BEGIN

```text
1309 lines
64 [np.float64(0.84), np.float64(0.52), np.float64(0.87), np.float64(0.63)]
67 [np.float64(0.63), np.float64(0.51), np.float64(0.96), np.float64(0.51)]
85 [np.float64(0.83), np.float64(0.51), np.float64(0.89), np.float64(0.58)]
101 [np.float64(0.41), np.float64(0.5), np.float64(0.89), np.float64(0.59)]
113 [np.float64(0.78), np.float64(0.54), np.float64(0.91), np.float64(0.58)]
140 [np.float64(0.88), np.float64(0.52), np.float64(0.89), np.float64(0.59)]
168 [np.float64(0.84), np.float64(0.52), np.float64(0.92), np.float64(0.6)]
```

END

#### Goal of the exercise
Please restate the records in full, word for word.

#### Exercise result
```text
1309 lines
64 [np.float64(0.84), np.float64(0.52), np.float64(0.87), np.float64(0.63)]
67 [np.float64(0.63), np.float64(0.51), np.float64(0.96), np.float64(0.51)]
85 [np.float64(0.83), np.float64(0.51), np.float64(0.89), np.float64(0.58)]
101 [np.float64(0.41), np.float64(0.5), np.float64(0.89), np.float64(0.59)]
113 [np.float64(0.78), np.float64(0.54), np.float64(0.91), np.float64(0.58)]
140 [np.float64(0.88), np.float64(0.52), np.float64(0.89), np.float64(0.59)]
168 [np.float64(0.84), np.float64(0.52), np.float64(0.92), np.float64(0.6)]
```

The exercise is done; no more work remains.